I think this is a pretty comprehensive list, but I’m sure there are more out there. If you have any stories or pranks you’d like to share, please feel free.

Wednesday, February 18, 2009

#10 RJ::Moral Dilemma

Around mid-day, I made my way down to the local restroom. I noted that I was a little behind schedule, and quickly deduced that it was due to the long weekend. I began pondering what my next post should be about. It had been a while, a week or two at least. I had been juggling a couple different ideas over the weekend, and finally came to my decision: my new briefs.

Yeah, I know my underwear doesn't necessarily fall into the category of this blog, but I had just bought some new ones and was thoroughly impressed with their performance.

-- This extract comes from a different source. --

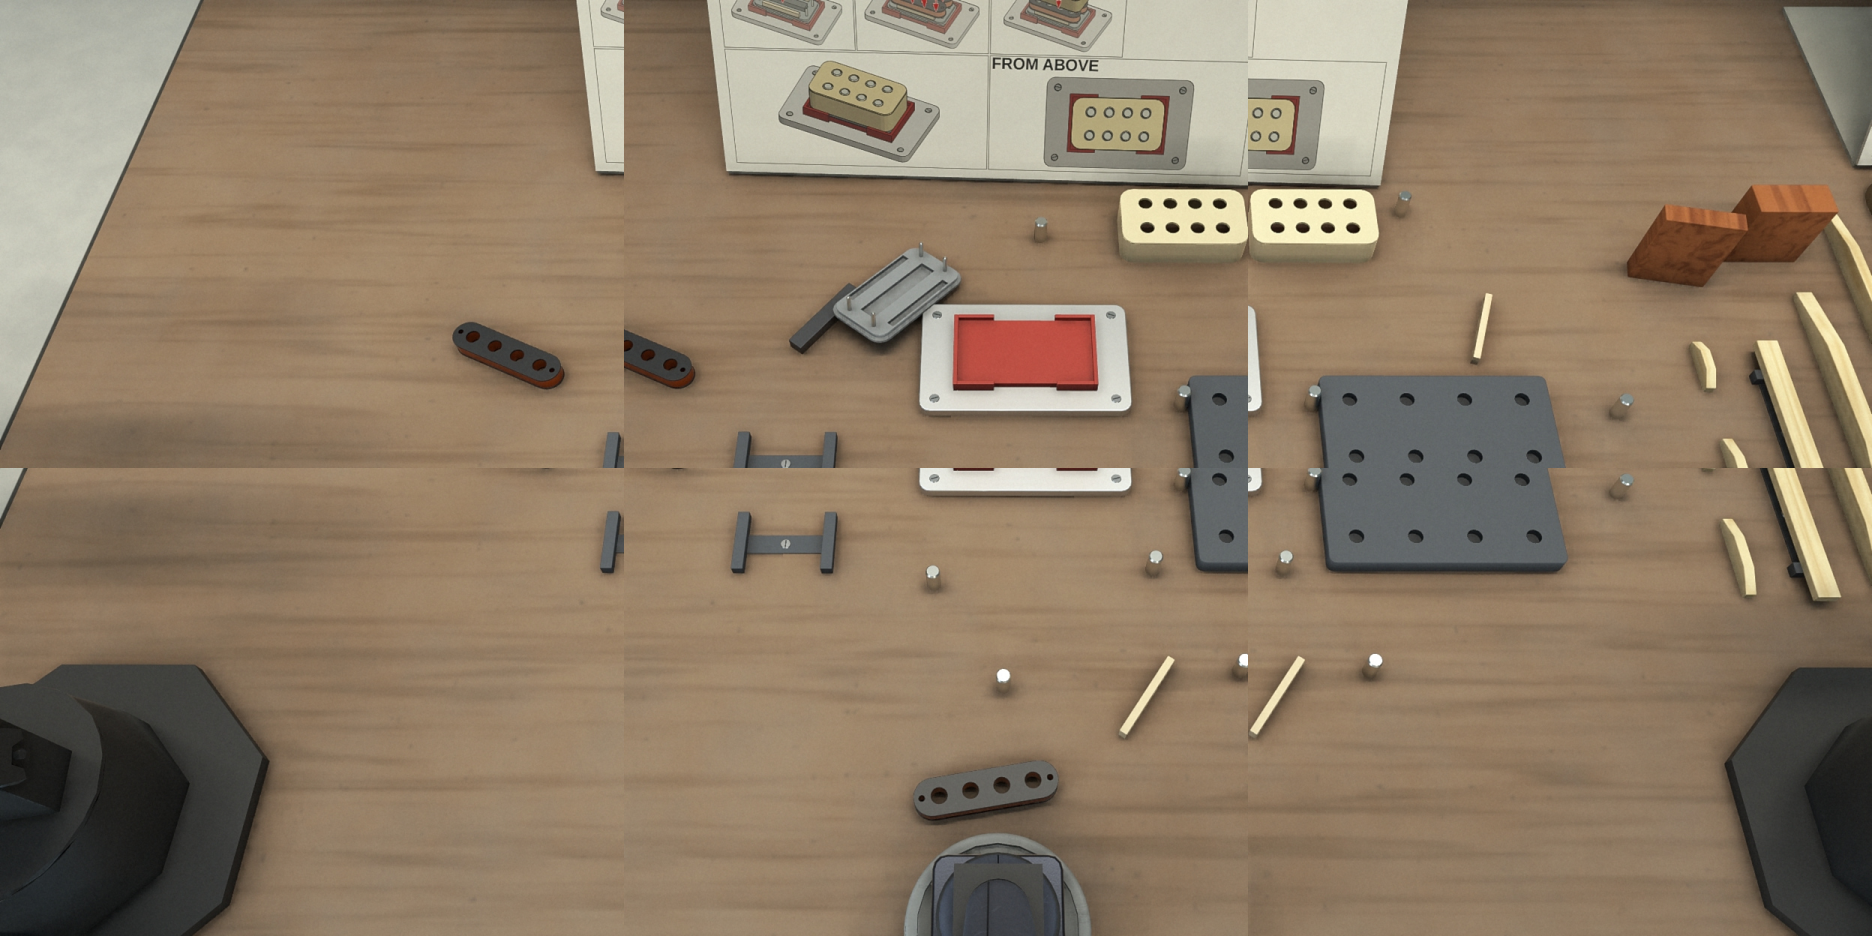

But was I impressed enough to give a gushing product review? Yes, yes I was.

Men, you've seen the commercial with Michael Jordan and Charlie Sheen (previously co-staring Cuba Gooding Jr.) for Hanes Boxer Briefs; with their Comfort Soft waist band, tag-less inside and "no-rise" technology that keeps the legs from riding up. I had just recently bought a pack, and was surprised by the quality of the new briefs.

Over the past year or so, I've been slowly converting from boxers to boxer briefs. The biggest complaint I had thus far was the "riding up" of the leg portion of the briefs. Hanes has forever solved this problem - and I felt my reader(s) should know about it.

So there I sat, thinking of clever ways to describe under ware and justify how they applied to this blog. Once I had finished my deed, and felt had sufficient material for a post I began wrapping up my stall session... only there wasn't any toilet paper!

I had been so preoccupied in my thoughts, I had failed to notice the most basic of toiletry needs was missing. I took stock of my situation: there was no chance for a reach around (grab TP from stall next door), so I needed to move over a stall or two. A quick check for feet, and a peek at the sinks showed I was alone in the bathroom. I needed to act fast, as at any moment someone could walk in and trap me in my stall. I jumped into the next available stall and completed by business.

It was then that I realized I was now in the crux of a moral dilemma: should I go back and flush the turd in the previous stall or not?

On the one hand, if I don't flush the visibly used stall will serve as a warning to others that they should try a different stall. Also, if left untouched until the custodial engineer comes, it will punish him/her for not refilling the dispenser with TP.

Or, if you look at another way, its just gross. No one should have to see that. Even worse, it might distract the janitor from noticing that the stall is out of TP.

Ultimately, I took into account an unforeseen variable - someone walked into the bathroom as I was exiting stall two - and therefore I chose not to flush. Was it the right decision? I don't know.

What would you have done in this situation?

Wednesday, January 28, 2009

#9 RJ::Words to live by...

Back when I was in college (nearing ten years ago), a professor of mine gave some simple yet profound advice:

"Whenever you go on a job interview, make sure to check out the bathroom. A company that takes care of their bathrooms, will take care of there employees."

He also went on to clarify that you should be sure it's the employee bathroom and not the customer or executive bathroom.

So, even though I thought it was a little hokey at first, from that day on any job interview I went on I was sure to scope out a restroom or two. And to date, I am convinced of his simple wisdom as being true.

All that said, what does your work bathroom say about your employer, and do you agree?